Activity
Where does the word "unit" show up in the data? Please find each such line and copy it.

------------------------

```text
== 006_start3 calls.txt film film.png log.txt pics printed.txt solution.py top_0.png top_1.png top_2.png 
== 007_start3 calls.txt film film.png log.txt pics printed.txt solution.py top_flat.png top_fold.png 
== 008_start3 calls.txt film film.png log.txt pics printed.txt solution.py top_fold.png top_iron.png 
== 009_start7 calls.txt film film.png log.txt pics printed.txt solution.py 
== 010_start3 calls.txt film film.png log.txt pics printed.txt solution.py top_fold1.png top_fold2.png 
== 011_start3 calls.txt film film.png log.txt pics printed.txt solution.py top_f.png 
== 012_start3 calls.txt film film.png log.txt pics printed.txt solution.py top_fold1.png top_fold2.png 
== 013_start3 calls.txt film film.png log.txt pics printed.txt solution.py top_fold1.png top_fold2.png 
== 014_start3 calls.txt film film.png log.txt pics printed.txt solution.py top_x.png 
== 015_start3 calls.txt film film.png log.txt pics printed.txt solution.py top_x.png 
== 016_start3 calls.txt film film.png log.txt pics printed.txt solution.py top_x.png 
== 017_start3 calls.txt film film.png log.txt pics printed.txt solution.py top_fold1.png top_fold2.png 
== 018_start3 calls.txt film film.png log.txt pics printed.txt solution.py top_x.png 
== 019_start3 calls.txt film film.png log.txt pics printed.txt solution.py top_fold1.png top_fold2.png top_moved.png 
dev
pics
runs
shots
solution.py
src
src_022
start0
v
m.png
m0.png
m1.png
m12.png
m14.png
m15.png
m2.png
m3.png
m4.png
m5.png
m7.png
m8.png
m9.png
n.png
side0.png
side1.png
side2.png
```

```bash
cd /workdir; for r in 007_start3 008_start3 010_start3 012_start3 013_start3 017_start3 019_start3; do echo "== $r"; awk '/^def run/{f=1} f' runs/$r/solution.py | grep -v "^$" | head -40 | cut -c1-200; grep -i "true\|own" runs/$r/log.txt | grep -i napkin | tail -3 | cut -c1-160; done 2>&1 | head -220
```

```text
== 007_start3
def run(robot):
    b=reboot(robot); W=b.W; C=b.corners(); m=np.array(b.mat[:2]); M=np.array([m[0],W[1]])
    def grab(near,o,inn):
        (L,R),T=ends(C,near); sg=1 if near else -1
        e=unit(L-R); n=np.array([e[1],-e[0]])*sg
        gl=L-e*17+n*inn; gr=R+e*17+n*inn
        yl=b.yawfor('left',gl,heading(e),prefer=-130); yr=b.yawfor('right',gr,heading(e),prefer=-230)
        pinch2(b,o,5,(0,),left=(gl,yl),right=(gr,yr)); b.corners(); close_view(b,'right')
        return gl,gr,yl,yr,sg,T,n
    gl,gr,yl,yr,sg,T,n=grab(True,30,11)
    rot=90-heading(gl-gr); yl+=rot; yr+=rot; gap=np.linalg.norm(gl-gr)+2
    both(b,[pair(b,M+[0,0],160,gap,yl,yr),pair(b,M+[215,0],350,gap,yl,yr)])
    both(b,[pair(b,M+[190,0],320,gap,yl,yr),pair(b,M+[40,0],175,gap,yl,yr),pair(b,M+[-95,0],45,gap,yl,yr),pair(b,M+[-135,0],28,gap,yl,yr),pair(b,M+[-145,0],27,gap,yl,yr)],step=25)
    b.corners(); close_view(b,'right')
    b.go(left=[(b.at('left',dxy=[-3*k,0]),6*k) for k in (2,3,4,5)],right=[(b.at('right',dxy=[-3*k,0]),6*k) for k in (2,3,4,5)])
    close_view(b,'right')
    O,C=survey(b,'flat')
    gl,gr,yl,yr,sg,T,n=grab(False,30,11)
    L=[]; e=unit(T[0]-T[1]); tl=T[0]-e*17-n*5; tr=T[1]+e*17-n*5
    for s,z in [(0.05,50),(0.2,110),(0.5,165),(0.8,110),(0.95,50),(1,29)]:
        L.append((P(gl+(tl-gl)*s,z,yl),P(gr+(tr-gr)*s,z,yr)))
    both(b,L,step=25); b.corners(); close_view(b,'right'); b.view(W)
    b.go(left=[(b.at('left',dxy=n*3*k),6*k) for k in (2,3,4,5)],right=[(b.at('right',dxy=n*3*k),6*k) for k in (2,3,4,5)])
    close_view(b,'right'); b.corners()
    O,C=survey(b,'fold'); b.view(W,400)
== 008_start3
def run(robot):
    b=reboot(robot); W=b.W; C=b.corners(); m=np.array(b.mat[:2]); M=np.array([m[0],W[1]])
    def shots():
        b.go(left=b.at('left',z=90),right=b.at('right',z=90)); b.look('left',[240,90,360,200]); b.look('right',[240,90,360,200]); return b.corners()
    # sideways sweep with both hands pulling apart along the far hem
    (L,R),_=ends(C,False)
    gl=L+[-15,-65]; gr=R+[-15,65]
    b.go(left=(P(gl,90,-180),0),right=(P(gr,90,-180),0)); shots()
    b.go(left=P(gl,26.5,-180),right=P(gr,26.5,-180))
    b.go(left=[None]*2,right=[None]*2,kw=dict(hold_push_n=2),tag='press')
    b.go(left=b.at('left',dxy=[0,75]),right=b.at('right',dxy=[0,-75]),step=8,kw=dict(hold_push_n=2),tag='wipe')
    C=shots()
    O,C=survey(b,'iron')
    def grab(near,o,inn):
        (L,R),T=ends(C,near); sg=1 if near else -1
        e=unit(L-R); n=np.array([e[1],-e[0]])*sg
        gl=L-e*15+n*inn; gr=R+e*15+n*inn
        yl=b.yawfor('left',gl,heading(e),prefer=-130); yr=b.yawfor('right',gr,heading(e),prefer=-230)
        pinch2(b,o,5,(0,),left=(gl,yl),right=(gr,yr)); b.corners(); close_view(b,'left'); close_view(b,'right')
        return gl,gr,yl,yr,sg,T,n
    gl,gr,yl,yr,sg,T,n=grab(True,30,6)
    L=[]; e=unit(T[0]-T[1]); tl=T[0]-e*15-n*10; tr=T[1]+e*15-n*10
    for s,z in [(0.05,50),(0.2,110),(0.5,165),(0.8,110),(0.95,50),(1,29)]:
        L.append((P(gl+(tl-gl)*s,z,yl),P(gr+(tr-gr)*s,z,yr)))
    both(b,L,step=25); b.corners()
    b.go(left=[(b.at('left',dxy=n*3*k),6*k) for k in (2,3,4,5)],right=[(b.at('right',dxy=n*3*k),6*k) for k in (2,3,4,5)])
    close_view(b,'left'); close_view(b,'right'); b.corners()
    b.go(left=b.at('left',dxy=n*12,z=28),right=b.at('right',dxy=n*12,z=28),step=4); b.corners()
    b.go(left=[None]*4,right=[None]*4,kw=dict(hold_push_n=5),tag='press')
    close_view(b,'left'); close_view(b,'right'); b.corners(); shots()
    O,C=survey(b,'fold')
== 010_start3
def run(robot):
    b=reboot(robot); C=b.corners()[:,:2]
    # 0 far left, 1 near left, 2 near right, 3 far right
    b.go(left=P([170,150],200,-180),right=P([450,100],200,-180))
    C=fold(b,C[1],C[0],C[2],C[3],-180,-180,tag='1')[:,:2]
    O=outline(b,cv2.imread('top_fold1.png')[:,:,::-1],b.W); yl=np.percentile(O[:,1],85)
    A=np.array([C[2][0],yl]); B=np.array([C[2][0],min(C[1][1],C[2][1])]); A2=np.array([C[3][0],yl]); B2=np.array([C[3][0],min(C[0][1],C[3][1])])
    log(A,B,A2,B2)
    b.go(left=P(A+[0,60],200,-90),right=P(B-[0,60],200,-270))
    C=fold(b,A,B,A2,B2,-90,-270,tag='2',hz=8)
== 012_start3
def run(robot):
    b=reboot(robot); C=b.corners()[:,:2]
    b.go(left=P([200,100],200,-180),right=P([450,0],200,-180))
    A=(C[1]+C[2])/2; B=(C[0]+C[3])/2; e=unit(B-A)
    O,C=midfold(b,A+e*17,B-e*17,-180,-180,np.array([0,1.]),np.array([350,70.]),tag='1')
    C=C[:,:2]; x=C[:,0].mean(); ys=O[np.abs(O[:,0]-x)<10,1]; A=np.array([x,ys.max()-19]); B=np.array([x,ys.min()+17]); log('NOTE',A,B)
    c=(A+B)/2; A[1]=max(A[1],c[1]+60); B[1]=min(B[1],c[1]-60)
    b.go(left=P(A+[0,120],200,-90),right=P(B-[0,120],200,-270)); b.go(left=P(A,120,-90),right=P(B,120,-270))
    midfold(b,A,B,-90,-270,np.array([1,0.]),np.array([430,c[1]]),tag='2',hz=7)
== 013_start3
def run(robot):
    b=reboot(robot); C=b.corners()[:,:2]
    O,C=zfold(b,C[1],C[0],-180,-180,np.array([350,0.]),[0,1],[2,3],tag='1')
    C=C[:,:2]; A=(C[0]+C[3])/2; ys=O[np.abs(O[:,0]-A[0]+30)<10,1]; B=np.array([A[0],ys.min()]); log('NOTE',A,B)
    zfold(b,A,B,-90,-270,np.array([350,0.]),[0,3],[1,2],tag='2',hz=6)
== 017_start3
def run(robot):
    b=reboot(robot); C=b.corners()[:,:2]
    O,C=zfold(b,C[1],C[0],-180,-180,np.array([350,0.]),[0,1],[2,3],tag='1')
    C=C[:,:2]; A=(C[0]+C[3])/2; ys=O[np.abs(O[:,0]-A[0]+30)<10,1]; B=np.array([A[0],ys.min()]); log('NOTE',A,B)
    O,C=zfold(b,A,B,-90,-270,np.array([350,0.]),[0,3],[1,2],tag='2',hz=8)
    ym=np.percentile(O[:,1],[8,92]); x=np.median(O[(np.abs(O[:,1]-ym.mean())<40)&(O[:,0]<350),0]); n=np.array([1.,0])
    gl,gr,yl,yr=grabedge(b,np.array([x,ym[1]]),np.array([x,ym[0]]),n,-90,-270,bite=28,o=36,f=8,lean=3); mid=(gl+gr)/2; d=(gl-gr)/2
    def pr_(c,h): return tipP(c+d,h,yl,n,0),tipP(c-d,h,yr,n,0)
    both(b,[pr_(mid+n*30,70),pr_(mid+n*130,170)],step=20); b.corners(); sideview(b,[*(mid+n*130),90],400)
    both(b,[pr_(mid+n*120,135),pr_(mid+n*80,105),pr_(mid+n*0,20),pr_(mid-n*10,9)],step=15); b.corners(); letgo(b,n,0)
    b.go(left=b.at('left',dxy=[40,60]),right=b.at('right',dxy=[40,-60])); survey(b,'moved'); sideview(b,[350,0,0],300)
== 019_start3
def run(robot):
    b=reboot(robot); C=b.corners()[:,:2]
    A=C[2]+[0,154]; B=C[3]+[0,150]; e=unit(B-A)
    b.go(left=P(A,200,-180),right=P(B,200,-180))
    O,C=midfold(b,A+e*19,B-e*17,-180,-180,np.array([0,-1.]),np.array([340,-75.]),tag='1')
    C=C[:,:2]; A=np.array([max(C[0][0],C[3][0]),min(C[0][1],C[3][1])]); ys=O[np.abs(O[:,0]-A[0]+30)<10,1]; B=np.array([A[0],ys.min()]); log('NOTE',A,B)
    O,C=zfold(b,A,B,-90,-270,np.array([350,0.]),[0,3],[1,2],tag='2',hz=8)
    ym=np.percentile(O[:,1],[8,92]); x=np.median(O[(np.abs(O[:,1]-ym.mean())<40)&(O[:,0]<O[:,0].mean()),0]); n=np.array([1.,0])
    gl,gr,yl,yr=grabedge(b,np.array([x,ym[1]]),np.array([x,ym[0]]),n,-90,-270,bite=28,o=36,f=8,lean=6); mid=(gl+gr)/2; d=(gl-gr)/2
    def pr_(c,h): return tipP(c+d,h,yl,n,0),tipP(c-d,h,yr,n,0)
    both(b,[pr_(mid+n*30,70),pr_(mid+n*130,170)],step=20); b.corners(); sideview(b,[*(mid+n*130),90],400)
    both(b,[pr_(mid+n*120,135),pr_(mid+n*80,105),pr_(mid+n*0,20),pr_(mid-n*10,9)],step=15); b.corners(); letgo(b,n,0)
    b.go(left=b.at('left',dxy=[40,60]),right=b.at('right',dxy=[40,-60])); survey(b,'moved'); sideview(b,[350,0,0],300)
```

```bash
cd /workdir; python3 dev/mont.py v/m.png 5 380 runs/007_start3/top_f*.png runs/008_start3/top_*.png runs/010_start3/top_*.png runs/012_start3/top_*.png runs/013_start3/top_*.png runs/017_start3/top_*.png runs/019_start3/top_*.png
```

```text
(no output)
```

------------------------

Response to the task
        e=unit(L-R); n=np.array([e[1],-e[0]])*sg
    L=[]; e=unit(T[0]-T[1]); tl=T[0]-e*17-n*5; tr=T[1]+e*17-n*5
        e=unit(L-R); n=np.array([e[1],-e[0]])*sg
    L=[]; e=unit(T[0]-T[1]); tl=T[0]-e*15-n*10; tr=T[1]+e*15-n*10
    A=(C[1]+C[2])/2; B=(C[0]+C[3])/2; e=unit(B-A)
    A=C[2]+[0,154]; B=C[3]+[0,150]; e=unit(B-A)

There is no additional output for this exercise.